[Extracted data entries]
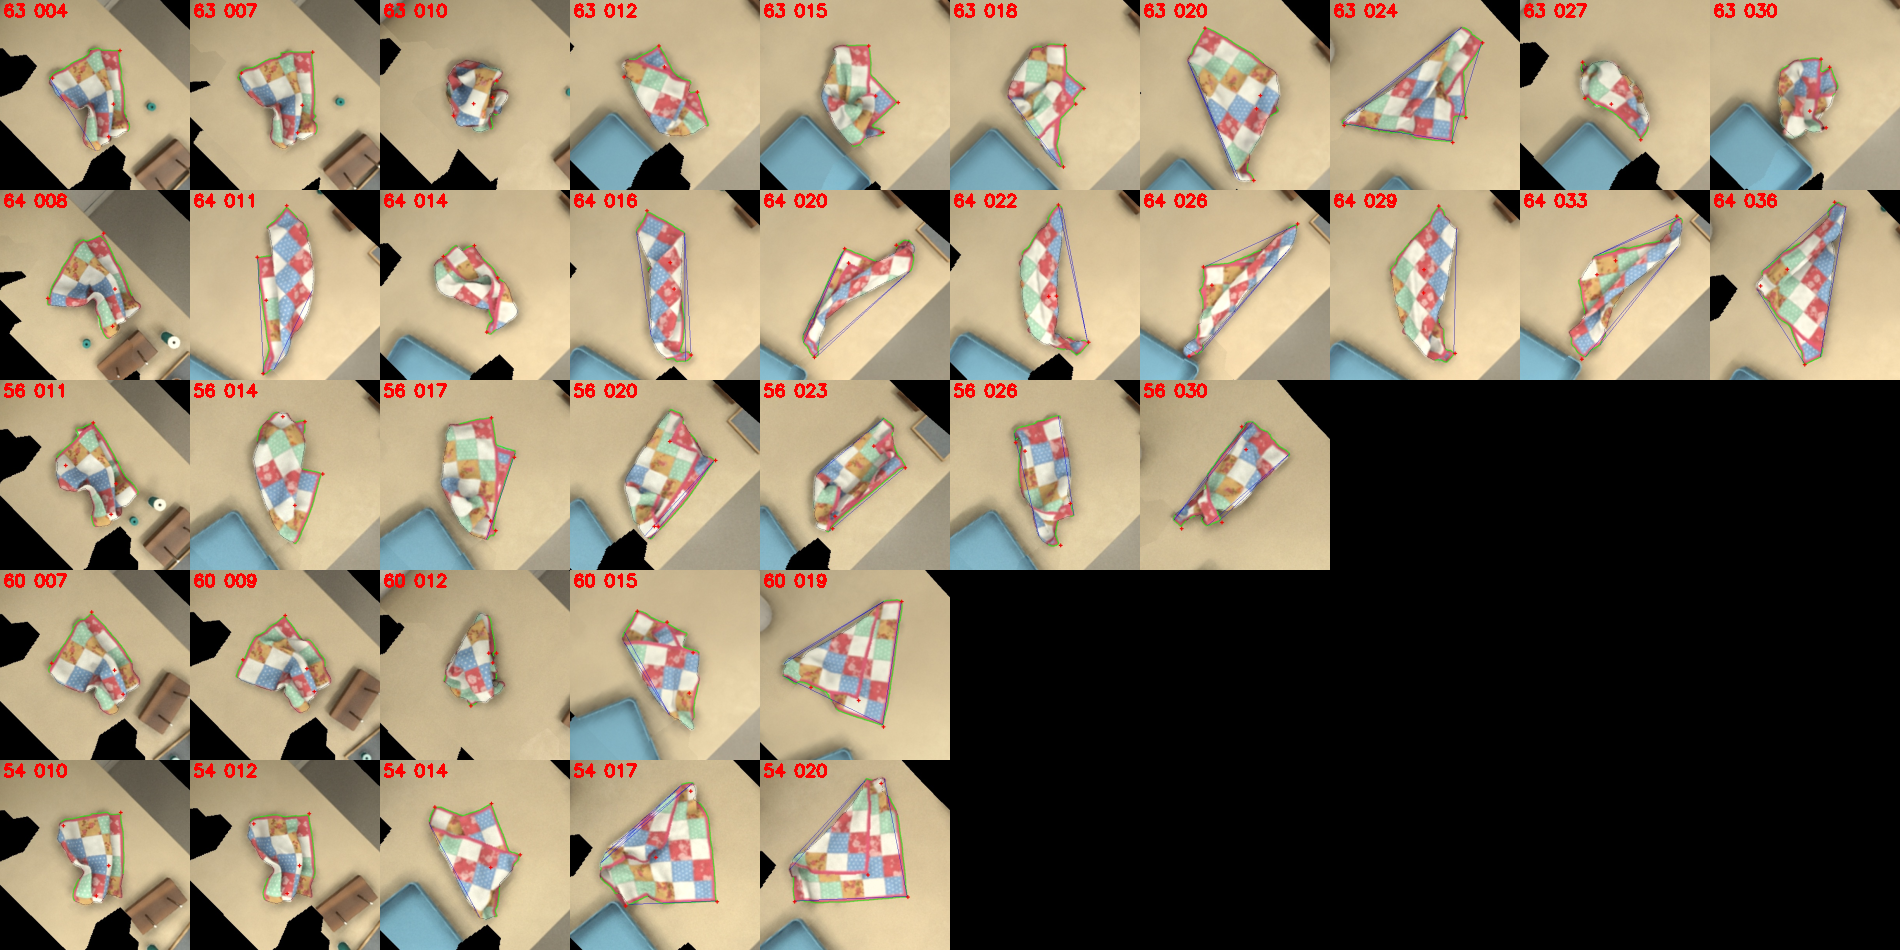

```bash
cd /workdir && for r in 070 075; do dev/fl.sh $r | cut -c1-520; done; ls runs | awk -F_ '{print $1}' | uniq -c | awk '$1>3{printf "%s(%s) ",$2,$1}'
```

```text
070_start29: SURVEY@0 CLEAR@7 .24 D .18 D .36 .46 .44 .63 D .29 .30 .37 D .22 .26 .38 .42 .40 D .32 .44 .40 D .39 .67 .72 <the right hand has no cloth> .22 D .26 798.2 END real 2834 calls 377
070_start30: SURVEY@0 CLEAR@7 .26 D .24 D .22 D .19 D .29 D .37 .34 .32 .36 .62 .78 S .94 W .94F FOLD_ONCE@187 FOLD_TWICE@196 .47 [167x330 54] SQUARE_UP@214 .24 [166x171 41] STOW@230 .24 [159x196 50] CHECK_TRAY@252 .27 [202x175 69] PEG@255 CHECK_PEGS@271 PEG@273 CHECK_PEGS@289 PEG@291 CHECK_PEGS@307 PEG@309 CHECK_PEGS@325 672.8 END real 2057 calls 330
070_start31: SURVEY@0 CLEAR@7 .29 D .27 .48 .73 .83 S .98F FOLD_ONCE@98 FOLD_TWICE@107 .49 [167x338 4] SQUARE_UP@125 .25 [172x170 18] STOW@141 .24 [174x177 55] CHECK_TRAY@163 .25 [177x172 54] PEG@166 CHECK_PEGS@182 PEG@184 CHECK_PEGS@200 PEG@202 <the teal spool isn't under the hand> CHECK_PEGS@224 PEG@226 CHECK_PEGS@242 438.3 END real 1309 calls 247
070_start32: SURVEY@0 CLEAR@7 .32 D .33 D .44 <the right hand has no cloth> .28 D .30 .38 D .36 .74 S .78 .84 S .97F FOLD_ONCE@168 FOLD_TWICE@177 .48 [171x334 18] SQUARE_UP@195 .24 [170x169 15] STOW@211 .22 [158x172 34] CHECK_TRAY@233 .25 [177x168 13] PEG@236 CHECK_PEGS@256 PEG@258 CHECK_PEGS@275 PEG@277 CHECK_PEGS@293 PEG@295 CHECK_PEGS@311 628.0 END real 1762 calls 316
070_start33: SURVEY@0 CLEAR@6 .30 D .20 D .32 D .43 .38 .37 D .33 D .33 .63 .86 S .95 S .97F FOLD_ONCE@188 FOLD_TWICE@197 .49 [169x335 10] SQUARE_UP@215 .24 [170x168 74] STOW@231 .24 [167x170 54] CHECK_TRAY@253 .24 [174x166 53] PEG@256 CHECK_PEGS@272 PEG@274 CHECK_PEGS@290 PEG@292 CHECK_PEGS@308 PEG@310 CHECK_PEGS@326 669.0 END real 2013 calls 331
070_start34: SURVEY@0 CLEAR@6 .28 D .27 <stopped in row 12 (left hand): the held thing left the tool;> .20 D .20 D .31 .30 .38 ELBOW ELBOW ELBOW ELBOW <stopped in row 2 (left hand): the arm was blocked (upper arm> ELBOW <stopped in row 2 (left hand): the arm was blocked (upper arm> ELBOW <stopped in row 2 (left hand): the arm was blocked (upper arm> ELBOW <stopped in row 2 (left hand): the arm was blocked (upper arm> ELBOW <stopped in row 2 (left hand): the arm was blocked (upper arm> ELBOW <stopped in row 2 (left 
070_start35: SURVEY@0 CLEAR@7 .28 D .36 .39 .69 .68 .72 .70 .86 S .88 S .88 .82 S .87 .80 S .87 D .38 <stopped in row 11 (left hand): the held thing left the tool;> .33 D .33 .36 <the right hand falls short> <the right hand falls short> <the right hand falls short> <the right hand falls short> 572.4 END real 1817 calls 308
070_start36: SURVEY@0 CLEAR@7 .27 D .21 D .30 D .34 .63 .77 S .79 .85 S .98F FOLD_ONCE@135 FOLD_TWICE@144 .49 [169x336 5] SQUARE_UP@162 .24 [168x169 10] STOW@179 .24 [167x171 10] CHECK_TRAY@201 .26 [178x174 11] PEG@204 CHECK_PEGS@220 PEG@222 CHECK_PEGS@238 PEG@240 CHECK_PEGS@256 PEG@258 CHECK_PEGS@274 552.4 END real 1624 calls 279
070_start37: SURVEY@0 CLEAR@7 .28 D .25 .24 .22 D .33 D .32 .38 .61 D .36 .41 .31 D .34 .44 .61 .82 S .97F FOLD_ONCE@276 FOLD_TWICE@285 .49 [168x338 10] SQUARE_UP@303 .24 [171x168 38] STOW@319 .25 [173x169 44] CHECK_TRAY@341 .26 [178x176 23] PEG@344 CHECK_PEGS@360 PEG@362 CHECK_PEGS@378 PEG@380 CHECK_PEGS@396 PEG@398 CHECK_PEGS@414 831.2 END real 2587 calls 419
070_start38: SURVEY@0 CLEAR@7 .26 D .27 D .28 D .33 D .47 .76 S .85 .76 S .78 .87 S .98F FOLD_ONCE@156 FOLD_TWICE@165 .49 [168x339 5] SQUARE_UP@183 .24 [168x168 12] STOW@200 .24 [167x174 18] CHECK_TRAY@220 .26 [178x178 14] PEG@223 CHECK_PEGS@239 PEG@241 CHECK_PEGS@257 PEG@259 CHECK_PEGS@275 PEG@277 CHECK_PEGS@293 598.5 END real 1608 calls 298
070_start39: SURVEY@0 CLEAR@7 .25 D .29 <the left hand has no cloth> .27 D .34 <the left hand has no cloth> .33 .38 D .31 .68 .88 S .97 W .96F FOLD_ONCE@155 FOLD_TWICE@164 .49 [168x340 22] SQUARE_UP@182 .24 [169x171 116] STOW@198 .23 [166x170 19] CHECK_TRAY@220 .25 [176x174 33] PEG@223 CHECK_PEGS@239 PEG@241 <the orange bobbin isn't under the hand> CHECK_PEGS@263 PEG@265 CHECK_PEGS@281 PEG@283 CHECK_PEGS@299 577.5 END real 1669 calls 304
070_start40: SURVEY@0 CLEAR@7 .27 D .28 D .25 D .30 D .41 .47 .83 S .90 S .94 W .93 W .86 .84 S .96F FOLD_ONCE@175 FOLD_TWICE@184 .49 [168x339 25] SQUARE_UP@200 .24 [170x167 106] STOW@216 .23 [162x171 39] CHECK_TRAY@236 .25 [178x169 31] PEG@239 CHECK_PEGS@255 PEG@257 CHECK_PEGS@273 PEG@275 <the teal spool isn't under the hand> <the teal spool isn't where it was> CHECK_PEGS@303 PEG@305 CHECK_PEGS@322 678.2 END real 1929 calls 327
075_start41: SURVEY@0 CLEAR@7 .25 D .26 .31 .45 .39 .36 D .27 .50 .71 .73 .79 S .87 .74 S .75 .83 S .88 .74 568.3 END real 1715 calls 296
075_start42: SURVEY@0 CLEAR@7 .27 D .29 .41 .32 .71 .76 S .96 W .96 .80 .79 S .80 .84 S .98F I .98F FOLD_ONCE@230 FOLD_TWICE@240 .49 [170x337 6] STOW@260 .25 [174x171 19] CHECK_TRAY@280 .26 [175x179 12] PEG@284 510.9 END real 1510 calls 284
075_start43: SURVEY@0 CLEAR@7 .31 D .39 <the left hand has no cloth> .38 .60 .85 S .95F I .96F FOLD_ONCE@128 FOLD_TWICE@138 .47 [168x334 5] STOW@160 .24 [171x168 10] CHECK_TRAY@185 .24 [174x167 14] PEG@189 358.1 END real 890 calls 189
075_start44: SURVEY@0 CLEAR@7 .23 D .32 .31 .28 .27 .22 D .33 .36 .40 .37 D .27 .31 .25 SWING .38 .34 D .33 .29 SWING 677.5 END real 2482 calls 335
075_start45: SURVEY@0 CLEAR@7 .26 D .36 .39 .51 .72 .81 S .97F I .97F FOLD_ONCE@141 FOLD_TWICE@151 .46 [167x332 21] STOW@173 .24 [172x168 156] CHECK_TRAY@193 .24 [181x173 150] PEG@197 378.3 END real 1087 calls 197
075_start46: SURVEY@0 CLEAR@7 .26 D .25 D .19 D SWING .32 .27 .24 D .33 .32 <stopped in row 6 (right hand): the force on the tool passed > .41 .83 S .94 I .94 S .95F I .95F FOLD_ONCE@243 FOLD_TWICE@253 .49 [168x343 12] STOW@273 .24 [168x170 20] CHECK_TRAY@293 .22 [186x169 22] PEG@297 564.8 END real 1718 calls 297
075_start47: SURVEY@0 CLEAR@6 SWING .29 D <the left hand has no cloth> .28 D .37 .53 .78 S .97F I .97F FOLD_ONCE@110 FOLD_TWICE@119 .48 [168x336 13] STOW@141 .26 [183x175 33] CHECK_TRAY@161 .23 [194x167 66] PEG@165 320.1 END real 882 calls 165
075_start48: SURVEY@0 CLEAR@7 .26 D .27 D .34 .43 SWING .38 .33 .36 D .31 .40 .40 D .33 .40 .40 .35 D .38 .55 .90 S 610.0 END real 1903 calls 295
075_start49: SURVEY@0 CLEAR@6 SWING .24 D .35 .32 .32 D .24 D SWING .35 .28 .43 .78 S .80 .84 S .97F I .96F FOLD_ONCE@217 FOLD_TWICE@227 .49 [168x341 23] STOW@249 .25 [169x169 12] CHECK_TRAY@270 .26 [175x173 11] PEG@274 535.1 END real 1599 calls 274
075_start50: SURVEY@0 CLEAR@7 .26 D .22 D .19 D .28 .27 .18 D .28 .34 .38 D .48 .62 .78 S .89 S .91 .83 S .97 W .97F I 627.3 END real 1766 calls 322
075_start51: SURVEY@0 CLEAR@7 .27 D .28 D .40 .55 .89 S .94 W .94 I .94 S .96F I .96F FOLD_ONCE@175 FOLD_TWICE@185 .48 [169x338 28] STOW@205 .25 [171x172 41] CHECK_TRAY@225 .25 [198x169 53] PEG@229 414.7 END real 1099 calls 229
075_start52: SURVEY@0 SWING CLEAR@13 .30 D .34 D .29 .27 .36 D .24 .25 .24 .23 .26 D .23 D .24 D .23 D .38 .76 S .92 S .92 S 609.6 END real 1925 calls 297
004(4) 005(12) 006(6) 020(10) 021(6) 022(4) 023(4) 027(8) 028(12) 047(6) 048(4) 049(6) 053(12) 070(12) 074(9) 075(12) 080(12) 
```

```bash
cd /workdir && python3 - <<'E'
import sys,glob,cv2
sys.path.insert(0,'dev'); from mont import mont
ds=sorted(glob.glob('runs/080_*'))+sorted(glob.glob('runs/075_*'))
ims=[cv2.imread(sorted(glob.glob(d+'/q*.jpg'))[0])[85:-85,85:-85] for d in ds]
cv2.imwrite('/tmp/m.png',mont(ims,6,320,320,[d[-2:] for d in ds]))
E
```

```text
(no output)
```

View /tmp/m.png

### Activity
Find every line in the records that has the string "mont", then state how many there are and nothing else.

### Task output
2